ApolloandDaphne · 19/10/2020 09:10

My elderly FIL was recently suffering from delirium as a result of a UTI. He would constantly call my DH asking why he was in his care home and saying they were being kept prisoner and wanted to go home. He had no memory of how he came to be in the home and that has house had been sold. Once they sorted it out he was back to his normal self. I would talk to the ward staff about the sort of thing your DF is saying as he too may be suffering from delirium.

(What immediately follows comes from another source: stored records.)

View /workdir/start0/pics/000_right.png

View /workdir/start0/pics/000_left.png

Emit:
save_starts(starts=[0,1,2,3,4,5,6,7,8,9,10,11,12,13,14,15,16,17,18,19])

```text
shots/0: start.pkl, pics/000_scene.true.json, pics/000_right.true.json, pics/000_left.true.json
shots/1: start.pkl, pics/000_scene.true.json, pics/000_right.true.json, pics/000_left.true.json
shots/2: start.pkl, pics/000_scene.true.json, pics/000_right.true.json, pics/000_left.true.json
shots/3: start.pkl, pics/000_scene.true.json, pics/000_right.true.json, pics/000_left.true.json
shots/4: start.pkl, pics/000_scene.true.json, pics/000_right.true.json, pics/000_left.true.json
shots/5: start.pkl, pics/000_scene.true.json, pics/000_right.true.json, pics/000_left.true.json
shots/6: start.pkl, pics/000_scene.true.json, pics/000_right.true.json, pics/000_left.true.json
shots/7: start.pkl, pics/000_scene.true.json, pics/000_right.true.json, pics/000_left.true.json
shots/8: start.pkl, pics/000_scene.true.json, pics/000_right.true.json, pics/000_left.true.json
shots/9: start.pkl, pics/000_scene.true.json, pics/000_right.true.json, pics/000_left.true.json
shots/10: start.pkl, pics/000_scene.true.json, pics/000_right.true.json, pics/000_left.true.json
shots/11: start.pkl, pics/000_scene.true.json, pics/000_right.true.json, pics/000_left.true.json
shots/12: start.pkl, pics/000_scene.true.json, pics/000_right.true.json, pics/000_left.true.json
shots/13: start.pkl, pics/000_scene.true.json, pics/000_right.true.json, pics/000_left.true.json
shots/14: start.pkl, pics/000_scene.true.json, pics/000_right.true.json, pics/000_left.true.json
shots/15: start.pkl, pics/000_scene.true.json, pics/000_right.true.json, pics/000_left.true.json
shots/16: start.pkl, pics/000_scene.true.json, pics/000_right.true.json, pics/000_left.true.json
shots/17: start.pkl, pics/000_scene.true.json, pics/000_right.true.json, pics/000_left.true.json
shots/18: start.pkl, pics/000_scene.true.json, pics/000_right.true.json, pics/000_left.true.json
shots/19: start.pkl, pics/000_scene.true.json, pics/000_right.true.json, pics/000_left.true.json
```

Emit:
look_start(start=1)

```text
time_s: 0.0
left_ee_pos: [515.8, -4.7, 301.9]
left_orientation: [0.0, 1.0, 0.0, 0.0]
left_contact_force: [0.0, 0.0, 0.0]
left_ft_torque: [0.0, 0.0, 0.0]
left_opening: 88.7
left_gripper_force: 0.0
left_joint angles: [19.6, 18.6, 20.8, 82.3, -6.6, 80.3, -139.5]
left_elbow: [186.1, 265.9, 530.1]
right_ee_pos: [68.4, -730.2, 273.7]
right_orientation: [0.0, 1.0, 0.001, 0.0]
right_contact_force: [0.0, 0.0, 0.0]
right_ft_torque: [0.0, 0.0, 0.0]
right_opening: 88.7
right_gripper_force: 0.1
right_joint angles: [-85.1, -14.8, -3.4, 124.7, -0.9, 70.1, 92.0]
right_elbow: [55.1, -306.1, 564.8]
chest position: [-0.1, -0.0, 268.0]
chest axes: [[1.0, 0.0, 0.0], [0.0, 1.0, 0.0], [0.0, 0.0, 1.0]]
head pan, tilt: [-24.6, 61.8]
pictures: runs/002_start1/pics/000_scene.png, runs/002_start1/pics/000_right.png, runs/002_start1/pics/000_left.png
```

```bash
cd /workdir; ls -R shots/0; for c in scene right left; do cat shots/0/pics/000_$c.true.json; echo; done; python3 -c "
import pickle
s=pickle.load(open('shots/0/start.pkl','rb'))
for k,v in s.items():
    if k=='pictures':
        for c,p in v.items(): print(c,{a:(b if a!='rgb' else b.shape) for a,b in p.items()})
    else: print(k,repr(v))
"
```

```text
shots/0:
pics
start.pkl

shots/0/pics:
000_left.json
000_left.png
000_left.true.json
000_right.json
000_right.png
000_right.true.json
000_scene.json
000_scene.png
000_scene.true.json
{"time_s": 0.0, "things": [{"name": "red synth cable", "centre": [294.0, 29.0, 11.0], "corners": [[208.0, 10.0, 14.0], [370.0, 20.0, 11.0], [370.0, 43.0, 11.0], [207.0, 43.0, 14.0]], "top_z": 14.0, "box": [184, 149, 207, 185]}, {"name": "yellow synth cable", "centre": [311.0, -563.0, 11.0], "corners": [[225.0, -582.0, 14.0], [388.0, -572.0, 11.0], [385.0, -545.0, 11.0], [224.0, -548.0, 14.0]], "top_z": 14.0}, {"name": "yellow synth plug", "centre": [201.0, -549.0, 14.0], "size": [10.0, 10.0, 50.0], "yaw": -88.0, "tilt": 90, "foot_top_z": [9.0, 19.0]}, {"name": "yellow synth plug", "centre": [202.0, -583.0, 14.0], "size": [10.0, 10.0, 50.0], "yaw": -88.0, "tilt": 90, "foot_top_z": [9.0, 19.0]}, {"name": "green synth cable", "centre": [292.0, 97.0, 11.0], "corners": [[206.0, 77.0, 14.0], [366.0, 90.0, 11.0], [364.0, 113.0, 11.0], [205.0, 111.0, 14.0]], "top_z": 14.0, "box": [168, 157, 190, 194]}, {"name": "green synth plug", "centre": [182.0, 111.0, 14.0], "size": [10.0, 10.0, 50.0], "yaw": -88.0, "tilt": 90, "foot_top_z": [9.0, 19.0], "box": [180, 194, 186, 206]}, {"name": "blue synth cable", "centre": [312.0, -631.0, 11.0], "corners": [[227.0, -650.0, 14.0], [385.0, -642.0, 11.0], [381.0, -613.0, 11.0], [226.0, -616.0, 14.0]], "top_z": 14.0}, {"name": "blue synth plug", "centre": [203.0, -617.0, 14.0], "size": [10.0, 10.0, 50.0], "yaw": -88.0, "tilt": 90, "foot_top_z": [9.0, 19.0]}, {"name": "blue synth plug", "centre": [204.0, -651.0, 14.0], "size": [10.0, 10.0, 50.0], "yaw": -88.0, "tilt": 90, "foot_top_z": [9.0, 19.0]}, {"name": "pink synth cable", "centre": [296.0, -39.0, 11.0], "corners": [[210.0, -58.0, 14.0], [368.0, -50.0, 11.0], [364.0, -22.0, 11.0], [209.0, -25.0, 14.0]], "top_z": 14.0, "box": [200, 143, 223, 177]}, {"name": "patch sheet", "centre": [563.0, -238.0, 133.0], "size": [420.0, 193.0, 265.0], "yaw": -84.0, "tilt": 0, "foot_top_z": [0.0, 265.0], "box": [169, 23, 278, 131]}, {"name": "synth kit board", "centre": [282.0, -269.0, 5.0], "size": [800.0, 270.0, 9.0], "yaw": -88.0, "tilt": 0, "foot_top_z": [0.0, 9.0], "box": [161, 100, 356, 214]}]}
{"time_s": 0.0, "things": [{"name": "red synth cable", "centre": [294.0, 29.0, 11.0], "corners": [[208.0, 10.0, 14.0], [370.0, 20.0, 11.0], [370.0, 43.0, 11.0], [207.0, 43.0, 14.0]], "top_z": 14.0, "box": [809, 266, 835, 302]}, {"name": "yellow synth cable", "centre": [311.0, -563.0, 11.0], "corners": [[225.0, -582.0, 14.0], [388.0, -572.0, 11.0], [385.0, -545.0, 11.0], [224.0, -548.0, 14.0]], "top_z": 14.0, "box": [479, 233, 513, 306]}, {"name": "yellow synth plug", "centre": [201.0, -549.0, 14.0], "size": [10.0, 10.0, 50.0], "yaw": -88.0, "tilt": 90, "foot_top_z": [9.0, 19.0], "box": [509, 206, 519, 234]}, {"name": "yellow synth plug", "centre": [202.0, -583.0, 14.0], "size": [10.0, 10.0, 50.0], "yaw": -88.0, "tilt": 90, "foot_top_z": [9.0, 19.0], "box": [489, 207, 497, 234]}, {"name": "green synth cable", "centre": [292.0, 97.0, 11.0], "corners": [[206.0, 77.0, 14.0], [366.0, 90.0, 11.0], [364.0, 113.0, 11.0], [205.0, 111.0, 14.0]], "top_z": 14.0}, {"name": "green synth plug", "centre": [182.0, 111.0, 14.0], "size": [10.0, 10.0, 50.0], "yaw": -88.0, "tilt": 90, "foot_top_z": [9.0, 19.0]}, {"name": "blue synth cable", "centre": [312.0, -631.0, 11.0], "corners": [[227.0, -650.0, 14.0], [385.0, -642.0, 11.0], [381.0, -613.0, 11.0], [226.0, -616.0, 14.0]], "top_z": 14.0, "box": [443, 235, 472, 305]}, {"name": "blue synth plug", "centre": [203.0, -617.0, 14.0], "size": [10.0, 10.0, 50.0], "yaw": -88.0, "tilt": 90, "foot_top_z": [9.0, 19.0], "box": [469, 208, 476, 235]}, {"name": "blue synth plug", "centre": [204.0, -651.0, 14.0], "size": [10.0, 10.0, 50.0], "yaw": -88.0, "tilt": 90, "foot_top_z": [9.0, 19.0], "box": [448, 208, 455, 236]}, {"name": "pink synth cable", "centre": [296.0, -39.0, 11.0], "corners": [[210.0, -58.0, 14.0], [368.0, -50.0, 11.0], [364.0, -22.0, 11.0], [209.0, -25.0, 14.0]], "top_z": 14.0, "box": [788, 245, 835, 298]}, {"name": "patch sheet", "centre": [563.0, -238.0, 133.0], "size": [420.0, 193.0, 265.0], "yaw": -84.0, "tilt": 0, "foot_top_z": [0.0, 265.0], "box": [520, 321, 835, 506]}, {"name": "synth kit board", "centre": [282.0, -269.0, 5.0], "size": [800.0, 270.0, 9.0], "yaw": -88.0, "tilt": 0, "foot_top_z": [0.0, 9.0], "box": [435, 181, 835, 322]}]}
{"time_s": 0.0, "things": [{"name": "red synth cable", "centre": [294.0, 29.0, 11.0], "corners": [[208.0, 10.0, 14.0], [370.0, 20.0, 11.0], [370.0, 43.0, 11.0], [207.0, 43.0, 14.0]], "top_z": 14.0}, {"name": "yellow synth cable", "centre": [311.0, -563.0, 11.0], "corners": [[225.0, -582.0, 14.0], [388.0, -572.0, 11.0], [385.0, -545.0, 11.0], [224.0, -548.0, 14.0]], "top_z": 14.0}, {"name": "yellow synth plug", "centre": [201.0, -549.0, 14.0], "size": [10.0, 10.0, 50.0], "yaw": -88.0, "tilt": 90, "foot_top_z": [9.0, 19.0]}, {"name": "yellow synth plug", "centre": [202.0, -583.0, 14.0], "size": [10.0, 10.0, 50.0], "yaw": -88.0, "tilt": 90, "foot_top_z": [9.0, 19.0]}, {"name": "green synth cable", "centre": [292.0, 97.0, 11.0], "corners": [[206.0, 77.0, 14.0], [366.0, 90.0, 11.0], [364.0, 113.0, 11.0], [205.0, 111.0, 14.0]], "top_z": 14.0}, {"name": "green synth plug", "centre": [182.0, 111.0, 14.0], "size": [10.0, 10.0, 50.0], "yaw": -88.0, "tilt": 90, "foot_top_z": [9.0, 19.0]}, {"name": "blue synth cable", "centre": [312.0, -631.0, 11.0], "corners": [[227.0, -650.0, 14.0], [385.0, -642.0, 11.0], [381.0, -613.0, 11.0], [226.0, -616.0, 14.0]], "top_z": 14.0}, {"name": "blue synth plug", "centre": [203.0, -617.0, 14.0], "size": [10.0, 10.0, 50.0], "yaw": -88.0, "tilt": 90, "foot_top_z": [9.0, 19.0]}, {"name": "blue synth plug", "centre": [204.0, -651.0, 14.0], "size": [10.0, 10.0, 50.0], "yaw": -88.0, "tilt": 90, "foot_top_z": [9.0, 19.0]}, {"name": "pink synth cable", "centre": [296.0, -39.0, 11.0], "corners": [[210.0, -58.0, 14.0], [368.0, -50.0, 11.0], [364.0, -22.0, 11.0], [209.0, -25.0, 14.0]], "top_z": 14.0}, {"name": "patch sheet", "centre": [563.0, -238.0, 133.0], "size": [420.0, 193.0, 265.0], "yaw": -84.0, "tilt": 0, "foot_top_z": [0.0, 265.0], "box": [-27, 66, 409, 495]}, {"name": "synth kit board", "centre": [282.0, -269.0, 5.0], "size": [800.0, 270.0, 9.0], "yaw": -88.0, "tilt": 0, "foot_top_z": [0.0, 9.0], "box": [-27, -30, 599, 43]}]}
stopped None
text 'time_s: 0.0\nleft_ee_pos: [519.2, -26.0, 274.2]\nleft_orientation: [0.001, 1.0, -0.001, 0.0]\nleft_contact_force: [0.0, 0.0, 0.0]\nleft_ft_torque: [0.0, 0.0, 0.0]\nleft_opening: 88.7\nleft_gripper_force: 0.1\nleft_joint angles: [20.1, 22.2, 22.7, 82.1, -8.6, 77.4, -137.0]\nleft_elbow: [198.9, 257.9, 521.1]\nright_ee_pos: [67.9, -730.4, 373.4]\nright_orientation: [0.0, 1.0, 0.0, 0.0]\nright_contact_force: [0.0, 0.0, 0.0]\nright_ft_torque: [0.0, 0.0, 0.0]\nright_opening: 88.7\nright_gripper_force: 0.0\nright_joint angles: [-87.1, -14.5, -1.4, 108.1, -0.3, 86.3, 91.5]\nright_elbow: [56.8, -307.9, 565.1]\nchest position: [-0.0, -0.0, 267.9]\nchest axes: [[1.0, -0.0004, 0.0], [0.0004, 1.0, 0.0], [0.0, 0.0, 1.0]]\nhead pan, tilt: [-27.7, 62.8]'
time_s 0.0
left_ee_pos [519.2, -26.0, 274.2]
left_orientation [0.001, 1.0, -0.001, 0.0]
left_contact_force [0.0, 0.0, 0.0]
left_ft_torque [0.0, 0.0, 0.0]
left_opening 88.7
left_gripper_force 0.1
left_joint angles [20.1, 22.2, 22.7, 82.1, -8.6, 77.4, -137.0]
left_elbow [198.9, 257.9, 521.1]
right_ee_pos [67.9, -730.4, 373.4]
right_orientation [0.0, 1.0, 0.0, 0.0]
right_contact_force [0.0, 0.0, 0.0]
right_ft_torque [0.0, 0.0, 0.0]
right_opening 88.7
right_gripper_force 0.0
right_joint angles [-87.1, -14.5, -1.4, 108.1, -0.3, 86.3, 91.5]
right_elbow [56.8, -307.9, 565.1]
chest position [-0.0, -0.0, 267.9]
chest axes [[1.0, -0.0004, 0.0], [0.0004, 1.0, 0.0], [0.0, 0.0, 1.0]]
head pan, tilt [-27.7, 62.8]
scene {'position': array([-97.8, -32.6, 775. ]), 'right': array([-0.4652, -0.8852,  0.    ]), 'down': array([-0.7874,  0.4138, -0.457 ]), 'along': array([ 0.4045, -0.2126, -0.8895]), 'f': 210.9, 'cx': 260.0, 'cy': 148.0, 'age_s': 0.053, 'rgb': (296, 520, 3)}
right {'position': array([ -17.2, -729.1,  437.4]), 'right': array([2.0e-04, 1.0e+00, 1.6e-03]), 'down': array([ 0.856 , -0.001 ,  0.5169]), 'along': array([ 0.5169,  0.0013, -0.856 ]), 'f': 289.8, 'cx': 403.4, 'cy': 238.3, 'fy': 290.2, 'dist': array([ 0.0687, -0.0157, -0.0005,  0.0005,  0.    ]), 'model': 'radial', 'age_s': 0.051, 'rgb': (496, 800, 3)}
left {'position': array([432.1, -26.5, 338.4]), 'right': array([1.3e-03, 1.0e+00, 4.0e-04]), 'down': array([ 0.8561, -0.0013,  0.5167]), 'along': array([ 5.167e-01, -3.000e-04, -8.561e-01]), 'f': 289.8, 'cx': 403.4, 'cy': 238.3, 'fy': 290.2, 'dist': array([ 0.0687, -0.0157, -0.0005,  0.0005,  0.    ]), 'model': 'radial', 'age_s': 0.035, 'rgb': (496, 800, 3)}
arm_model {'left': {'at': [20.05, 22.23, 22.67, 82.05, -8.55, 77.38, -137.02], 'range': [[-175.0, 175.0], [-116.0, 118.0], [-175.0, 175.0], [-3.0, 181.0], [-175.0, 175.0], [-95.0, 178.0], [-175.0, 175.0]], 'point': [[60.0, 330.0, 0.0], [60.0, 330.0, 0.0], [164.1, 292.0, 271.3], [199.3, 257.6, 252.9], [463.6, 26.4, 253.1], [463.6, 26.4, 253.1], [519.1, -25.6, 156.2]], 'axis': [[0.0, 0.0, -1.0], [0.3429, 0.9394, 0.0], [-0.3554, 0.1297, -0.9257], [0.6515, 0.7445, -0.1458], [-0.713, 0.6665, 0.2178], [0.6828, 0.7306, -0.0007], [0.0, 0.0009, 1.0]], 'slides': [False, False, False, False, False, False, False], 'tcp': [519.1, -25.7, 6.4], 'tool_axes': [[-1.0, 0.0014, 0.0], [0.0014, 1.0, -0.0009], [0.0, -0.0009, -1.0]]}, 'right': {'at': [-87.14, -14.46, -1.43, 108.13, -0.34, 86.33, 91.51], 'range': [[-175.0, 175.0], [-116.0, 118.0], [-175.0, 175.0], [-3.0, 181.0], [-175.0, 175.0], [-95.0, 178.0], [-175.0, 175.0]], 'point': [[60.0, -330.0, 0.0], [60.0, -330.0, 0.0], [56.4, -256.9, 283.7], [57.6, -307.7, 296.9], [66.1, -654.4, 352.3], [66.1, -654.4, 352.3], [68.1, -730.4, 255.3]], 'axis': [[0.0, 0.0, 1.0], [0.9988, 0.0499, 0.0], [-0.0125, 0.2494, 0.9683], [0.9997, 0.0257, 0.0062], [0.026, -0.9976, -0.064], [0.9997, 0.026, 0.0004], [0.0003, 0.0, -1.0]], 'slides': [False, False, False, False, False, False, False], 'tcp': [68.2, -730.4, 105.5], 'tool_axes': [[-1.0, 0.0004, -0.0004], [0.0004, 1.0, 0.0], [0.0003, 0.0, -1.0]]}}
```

Codexdivinchi · 19/10/2020 09:10

@Malteserdiet

Also my DGM recently had a stay in hospital and received really crap care with no visitors allowed. They basically starved her for 4 days “in case” they ever did a gall bladder removal operation that I’m sure they never intended to do in the first place considering she’s 89 and only after the strong intervention of her two children has she now been released home to at least live out her remaining days with loved ones able to be around her.
That’s fucking awful. Thank god they pulled her out.
CharlottesComplicatedWeb · 19/10/2020 09:11

I think with COVID19 and “Clap for our NHS” and canonising NHS staff might in future allow neglect, lack of advocacy and poor care to flourish. It is a real concern for me. Whilst I applaud the work of many many members of the NHS collectively, there are many individuals who I wouldn’t let near my dog, never mind a beloved relative.

It’s good to read some of the posts on here saying we cannot assume all care is good care.

pussycatinboots · 19/10/2020 09:12

My dad thought there was a terror attack happening while he was in hospital there wasn't and that the doctors were all spies working for MI5 they weren't, well I don't think they were Grin
Even after he came home he banged on about the terror attack on the hospital and if you told him there wasn't one, he'd get really agitated and aggressive, completely out of character.
Best thing to do is nod and agree, and say nothing.